Parents’ opinions were divided, one telling a reporter, “We shouldn’t be looking for demons there where there aren’t any, but where they are.”
ITEM: Beijing got it's own authentic giant ducky this week:
And it only costs visitors $16 to see it up close! Gotta love those communist entrepreneurs!
ITEM: After an exhaustive, bleary-eyed search of the news, this was trending number three on China's Xinhua:
It's called "Sleepy Cute Squirrel". Actually a chipmunk, and looks more like "established room temperature" to me.
ITEM: Belgium won a dubious award yet again- highest "real tax" in Europe. Real tax in this case is defined as "Social security contributions + income tax + value added tax (which we don't technically have), all divided by gross salary. By this measure, Belgium at 59.2 % leads seven European nations ( the others being Austria, France, Germany, Hungary, Italy, and Sweden) with over 50% of their gross wages being taxed. Try to see where the US of A would fit? Good luck! The web produced no straight answers, although it was suggested that depending on what you consider a tax and if you count it or not, we're between 37-52%.
ITEM: Here's another lovely, and understandable, spam comment I was sadly forced to reject from a previous post:
Ahaa, its niche dialogue oon thee topic off this post aat this place at this
webpage, I have read alll that, sso at this time mee alsso commenting here.
my website ... marcc by masrc jacob backpack
Uuum... II Theenk urrr keyboard mighttt haveee aaa proooblem wiiiith keyssss sticccking...
Also, you just HAD to know this angle was coming...

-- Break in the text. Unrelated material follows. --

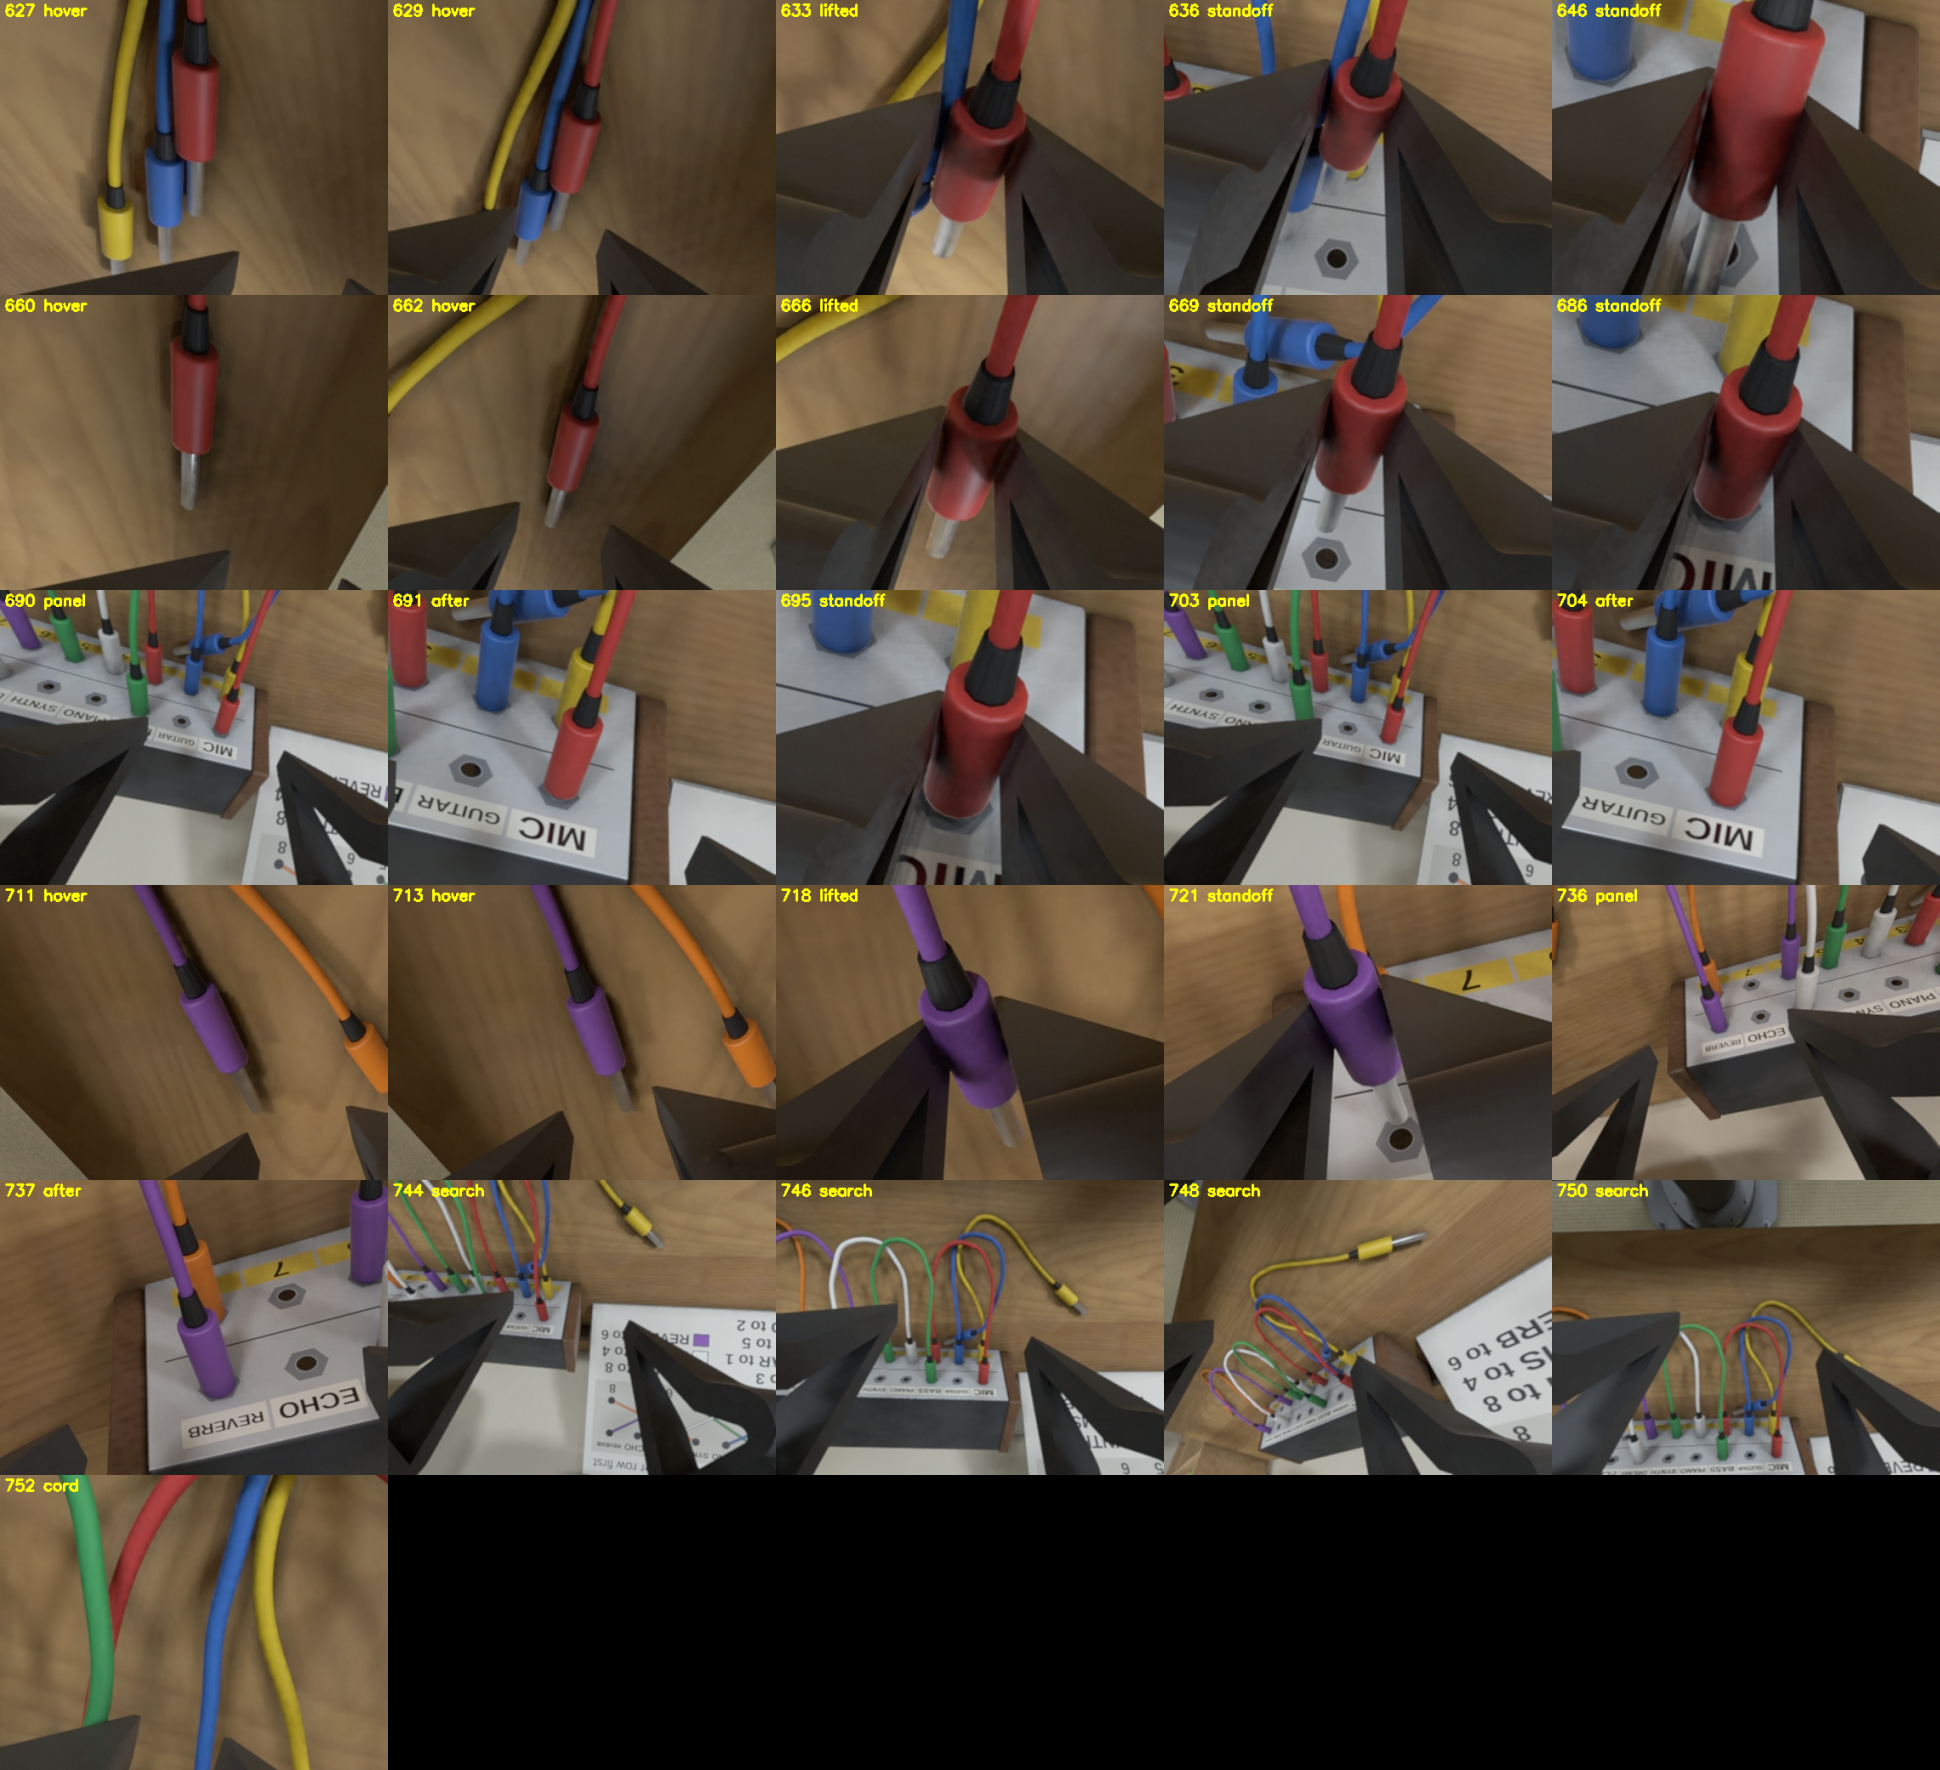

Dear Sir/ Madam, I am Hon Prof Wallis Stanley. I am the United Nations Presidential Annex officer Force Chairman for Refugees here in Ghana. I here by pass this information to you that the Member of the Parliament is looking for God fearing person who can be the Ambassador to the African refugees to represent ongoing conflict in Syria. The meeting was held yesterday in the castle House in OSU. Your name has been nominated So that you can be the Ambassador to the African Refugees and to handle senior higher matter in world top chart. CNN/BBC.etc. I want you to forward all your details to us so that we can pass your details to the United Nation Head Office in England and America so that United Nation Head Office in England and America can put your name in the registration Book for this appointment and send you official letter regarding this appointment.The UN will be paying you $US30,000.00 Per monthly paid.Also your families will be taking care of by the United Nation authority. Reply email@example.com I wait to Hear from you. Prof.Wallis Stanley
What do African refugees have to do with Syria? Am I supposed to go to refugees in Africa and explain the Syrian conflict to them? Or are these Syrian refugees that I have to figure out why they went 3,100 miles across the Sahara to flee Bashir Assad, how they ended up in Ghana, and what to do with them there? And why me, when I don't speak Arabic or Kwa? And lastly, where is the "United Nation Head Office, in England or America? I guess the only thing to do is get an accurate count of the refugees, acquire that many old Commodore 64s with non-stick keyboards, have them moved 250 miles east to Benin, and teach them proper scam e-mail etiquette.
ITEM: Finally, a Dutch artist named Jeroen van der Most invented a program with which he can combine all of a famous painter's works into one picture. This way, you can tell what "color" he is. Apparently, he's completed two such artists; Rembrandt comes out a mottled tan-brown, while Van Gogh finishes a bright green. Now there's great art criticism!